Obama’s transgender policy formally abandoned
Two federal agencies of the Trump Administration on Wednesday evening notified the Supreme Court and school officials across the nation that the federal government will no longer require that transgender students get access to bathrooms and locker rooms that match their gender identites. A two-page policy statement thus formally overturned the approach followed for the past two years by the Obama Administration.
This was the first major action by new leaders of each of the two agencies, which have extensive powers to enforce national civil rights laws. The development was one of the most vivid illustrations, in domestic policy, of dramatic shifts that will result from the election of Republican President Trump.
According to stories in major newspapers this week, the president himself played a role in the policy switch. He reportedly told his new Education Secretary, Betsy DeVos, to overcome what was said to be her reluctance to change the policy and to get behind the initiative of the new Attorney General, Jeff Sessions, to withdraw the policy.

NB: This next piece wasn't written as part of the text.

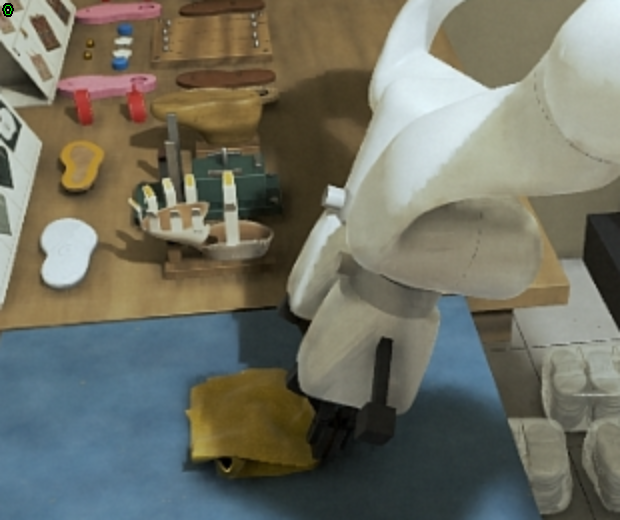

There was no reference to any such disagreement in either of the separate statements issued by those two department heads announcing the shift. Both of those statements echoed the White House view that the issue of access of students to intimate facilities at school – such as toilets, showers and locker rooms – is a matter best left to state and local governments. It thus would be up to those levels of government to decide whether they would protect transgender students in access to facilities that conform to their gender identities, rather than to the gender assigned to them at birth. Thirteen states now provide such protection under state laws.
Both government statements, however, vowed that federal officials would not tolerate acts of discrimination against transgender students at school, at least when bias took the form of “bullying and harassment.”
The policy switch, which applies to any school or college that receives federal education funding, will have no immediate effect because the Obama Administration policy has been under a nationwide court order issued last August that bars enforcement. That order was issued at the request of a dozen state governments and a handful of local school districts opposed to that policy.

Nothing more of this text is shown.